VotD Let’s go bungee jumping! It’ll be fun. C’mon, these guys are professionals; what are you worried about?”
That Pumpkin Spice Oreos do not have any pumpkin in them is the least of their problems. This is par for the course for pumpkin-spice-flavored things: In an odd yet pervasive lexical leap, “pumpkin spice” typically refers not to pumpkin itself but to the spices typically found in pumpkin pie: cinnamon, ginger, nutmeg, sometimes allspice or cloves. But Pumpkin Spice Oreos don’t contain any of those, either.
Other than that, though, pumpkin spice all the way. I think the reason Oreo made these was obvious: something to fill the fortnight before Halloween Oreos appear. There’s a big gap in seasonal Oreo line-up; after the Fourth, with red / white / blue cream, there’s really nothing until Halloween. Usually you can tell what month it is by looking at the Oreo department and subtracting four weeks, but this falls apart in late summer.
INSERT SMILEY HERE From Neatorama, first lines of famous novels in emoji form. The first two are easy.
This one you may get instantaneously, which tells you how we can read emojis as a sentence.
OMG Teens react to a NES machine! Just as you’d expect, they chose thoughtful, interesting kids with a sense of history, and they say things like “I don’t recognize it, but it appears to be a game console. Interesting graphics, given the limitations of the era.” Just kidding.
Why are these “teens express ignorance at things that preceded their existence” things fascinating to some?
How much? $350.
Most needless aspect? Facebook notifications, if you hate Facebook. If you live on Facebook this will ruin your life, but only if you let it.
Whoa, wireless charging? Sort of. Not really. It’s not as if you can put it on the nightstand and it’ll soak up energy from the ether. You attach a device that looks like a stethoscope, and it charges.

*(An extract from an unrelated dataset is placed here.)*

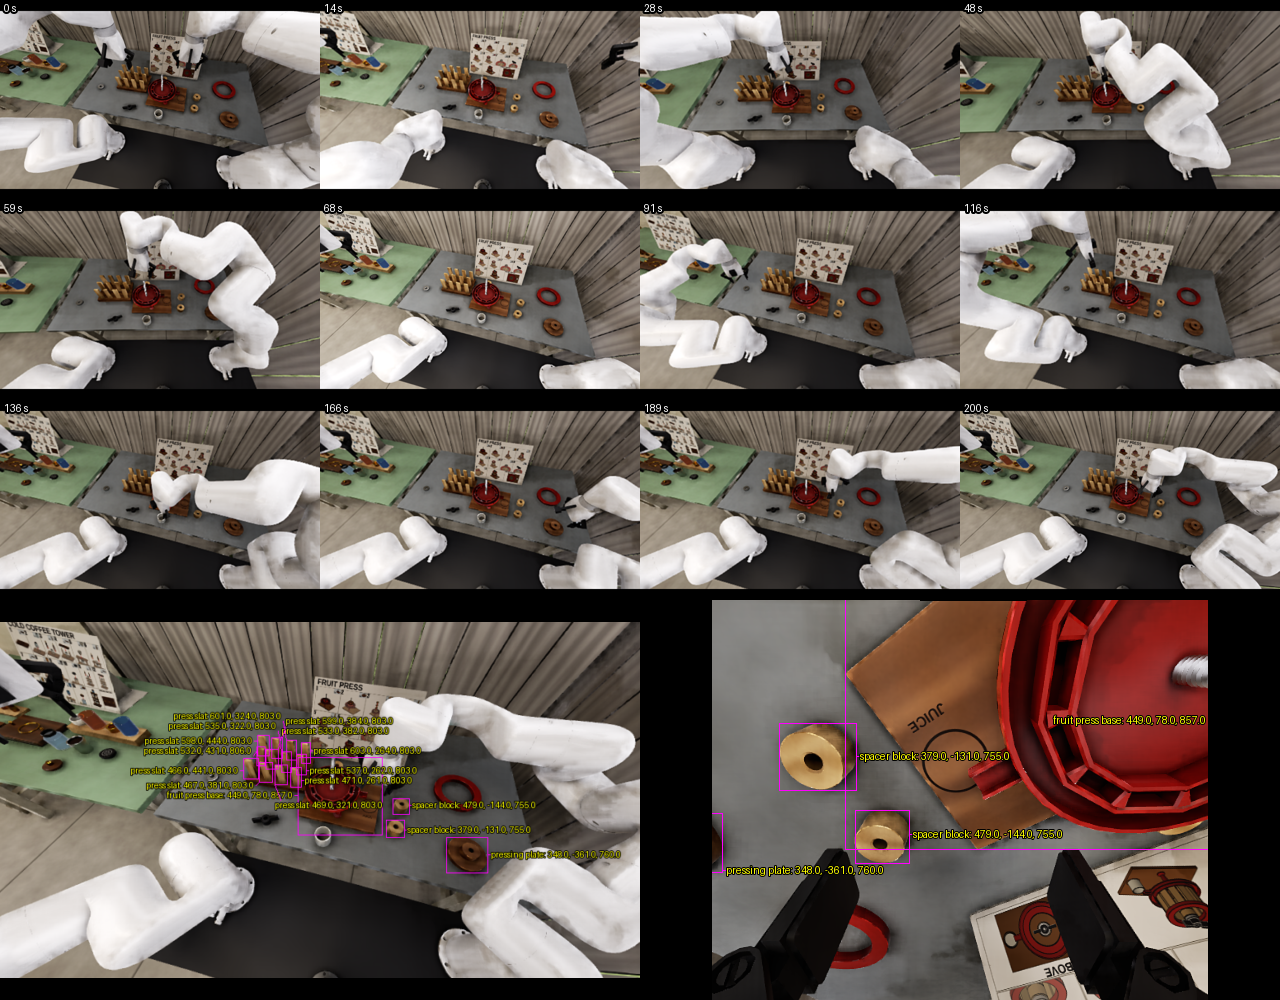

Will it work with my iPhone 4? No. Sorry. 5s, yes.
Most underrated feature that will be ordinary one day but intermittently cool and frustrating right now? Using the watch to pay for something just by tapping the credit-card terminal - providing it’s so equipped. Many are. Walgreen’s uses them. I wonder if there’s a security feature built in, because otherwise what’s to stop someone from stealing your watch and going on a shopping spree?
Why doesn’t it look like the mockups that had a sleek piece of curved glass that fits over your wrist? It will, some day. This is version 1. It will get thinner, faster, more powerful, smarter, and everything else except cheaper.
Will it stream music to my Bluetooth device? I don’t know. It can control music from the “Glance” screen, but that might connect to iTunes or AppleTV. If it’s not in this version, it will be in the next. While that’s a cool feature, it would mean one more device to sync with your library, and right now I have a phone with some songs, a classic iPad with all the songs, an iPod mini that has 1/4th the library and is inadequately synced because my daughter uses it all the time because she dropped Mom’s and the screen shattered. She only listens to the radio, which reminds you that they didn’t put a radio in the thing. That would be nice in the next version.
Will it cause great gnashing of teeth on tech sites where people complain about Apple cultists and how their Android device did this a year ago? Will cause? It began the moment the slide went up on the screen.